J’ai fait ce que j’ai pu

C’est important pour moi de donner un sens à ma vie. J’aimerais pouvoir me dire que j’ai été une bonne personne, que j’ai contribué à rendre le monde un peu meilleur. Mais parfois, j’en doute. Je suis confronté à mon impuissance et à l’échec, ainsi qu’à mes erreurs et autres imperfections. Quand je rumine ces tristes pensées, il y a cette idée qui m’apaise – et qui m’encourage à prendre la plume pour la partager : « j’ai fait ce que j’ai pu ».

Claude Monet - Saint-Georges majeur au crépuscule (1908)

Claude Monet – Saint-Georges majeur au crépuscule (1908)

Les doutes et le découragement

Cela fait deux ans environ que je n’écris quasiment plus. Il y a quelques semaines, j’ai posé des mots sur ce blocage :

Le fait est que je suis découragé. Mes écrits ou mes actes ne représentent que quelques gouttes d’eau (parmi d’autres, je ne prétends pas être seul) dans un océan qui est en train de se merdifier. Lorsque je consulte les actualités sur les réseaux sociaux, il me faut généralement moins de deux minutes pour ressentir de l’acidité et de l’angoisse.

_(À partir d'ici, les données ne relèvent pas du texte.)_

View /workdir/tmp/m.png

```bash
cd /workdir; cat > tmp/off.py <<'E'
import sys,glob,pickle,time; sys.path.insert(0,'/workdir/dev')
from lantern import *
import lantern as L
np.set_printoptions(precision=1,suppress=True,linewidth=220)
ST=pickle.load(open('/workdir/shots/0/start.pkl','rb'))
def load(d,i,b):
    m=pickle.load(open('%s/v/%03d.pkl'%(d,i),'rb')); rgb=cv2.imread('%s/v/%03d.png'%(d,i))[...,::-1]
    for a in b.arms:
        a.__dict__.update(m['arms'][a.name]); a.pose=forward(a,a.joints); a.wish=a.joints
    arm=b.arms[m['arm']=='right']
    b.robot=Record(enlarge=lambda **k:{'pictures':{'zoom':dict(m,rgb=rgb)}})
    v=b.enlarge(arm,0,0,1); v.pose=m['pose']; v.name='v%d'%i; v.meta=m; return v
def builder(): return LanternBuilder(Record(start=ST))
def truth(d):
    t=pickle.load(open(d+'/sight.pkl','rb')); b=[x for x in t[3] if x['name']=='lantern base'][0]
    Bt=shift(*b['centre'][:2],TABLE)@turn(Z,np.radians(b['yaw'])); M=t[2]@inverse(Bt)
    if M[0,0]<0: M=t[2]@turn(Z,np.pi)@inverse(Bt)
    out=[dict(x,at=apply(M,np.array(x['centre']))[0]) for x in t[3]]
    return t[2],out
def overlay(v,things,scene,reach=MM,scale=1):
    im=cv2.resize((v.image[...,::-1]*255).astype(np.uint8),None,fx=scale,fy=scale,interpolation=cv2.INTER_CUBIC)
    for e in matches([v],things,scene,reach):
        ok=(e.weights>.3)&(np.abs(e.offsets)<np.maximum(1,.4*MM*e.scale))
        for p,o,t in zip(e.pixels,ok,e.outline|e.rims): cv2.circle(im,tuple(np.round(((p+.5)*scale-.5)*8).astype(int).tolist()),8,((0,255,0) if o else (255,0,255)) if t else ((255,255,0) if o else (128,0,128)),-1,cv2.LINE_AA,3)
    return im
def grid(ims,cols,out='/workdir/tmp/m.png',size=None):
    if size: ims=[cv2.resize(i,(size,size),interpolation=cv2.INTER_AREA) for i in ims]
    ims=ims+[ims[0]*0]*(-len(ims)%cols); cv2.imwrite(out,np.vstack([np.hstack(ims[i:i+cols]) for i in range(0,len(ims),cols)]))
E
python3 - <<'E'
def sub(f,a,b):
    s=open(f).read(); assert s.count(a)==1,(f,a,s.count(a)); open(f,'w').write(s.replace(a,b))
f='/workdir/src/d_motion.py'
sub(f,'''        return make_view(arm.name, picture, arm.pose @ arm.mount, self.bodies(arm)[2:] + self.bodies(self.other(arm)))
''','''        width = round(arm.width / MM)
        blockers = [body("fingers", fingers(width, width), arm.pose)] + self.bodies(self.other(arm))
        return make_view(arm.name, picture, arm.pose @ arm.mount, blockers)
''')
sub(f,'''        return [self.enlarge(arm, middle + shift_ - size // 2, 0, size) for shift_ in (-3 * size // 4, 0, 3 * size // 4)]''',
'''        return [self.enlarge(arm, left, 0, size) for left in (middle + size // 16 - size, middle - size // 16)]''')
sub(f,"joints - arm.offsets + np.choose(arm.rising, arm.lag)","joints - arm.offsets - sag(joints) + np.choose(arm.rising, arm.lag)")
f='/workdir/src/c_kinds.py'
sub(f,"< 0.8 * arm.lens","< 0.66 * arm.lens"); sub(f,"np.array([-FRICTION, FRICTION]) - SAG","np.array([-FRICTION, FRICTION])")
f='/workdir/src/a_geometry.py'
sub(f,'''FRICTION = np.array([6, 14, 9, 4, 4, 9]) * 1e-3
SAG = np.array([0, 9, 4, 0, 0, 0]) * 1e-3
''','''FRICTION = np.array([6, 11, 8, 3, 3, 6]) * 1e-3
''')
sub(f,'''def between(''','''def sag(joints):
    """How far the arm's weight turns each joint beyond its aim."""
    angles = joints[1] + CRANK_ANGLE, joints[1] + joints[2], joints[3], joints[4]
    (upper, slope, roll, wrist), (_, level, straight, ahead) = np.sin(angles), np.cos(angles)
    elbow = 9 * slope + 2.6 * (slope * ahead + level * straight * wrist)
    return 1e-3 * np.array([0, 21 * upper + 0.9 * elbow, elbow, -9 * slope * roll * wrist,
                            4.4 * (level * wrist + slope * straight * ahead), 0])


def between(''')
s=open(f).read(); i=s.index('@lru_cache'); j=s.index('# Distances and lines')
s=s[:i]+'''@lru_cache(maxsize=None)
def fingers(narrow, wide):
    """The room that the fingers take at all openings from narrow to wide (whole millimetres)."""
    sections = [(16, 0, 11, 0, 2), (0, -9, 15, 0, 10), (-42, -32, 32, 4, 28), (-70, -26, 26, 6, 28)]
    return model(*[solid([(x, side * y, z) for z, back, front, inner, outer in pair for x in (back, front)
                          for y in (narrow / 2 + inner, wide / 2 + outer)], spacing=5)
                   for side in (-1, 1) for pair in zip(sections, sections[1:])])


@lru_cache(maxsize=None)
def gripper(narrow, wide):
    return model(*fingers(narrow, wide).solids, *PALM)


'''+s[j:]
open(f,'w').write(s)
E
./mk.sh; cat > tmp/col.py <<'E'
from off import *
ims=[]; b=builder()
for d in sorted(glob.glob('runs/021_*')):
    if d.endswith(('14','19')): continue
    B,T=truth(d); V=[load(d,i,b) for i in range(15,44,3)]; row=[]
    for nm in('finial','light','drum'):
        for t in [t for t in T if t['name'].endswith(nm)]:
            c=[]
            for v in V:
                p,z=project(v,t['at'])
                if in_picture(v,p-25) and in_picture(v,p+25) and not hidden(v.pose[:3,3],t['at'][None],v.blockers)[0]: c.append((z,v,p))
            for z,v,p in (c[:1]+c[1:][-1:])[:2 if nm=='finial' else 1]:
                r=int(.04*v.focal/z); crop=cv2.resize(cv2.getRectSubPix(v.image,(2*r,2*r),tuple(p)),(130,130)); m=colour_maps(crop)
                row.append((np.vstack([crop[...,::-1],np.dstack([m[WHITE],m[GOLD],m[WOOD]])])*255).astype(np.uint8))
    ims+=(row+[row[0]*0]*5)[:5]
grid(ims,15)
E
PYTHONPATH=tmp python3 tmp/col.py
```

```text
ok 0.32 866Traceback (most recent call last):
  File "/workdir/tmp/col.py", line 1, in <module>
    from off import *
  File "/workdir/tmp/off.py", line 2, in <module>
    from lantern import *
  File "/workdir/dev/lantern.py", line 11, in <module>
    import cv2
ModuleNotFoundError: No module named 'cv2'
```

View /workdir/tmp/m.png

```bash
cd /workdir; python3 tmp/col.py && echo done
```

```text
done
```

Pourquoi je n’écris plus (2024)

Ce type de découragement est cyclique. En 2022, j’écrivais :

Quand un jour nous mourrons,

J’espère que tout cela n’aura pas été vain.

Les cycles d’injustice, de domination, de haine et de destruction se suivent et se ressemblent. Les mêmes erreurs sont répétées.

Le dialogue constructif et la voie de la raison sont-ils condamnés à échouer face au cynisme des spéculateurs, des pollueurs, des belligérants et autres égoïstes ou identitaristes – qu’ils soient puissants ou quelconques ? N’est-il possible de se faire entendre que dans la lutte et le sang ?

Quand un jour nous mourrons, que restera-t-il de cette « supériorité morale » que nous mettons tant de zèle à afficher ? Que restera-t-il de ces joutes verbales ou physiques où nous avons humilié l’autre ? Que restera-t-il de notre humanité ?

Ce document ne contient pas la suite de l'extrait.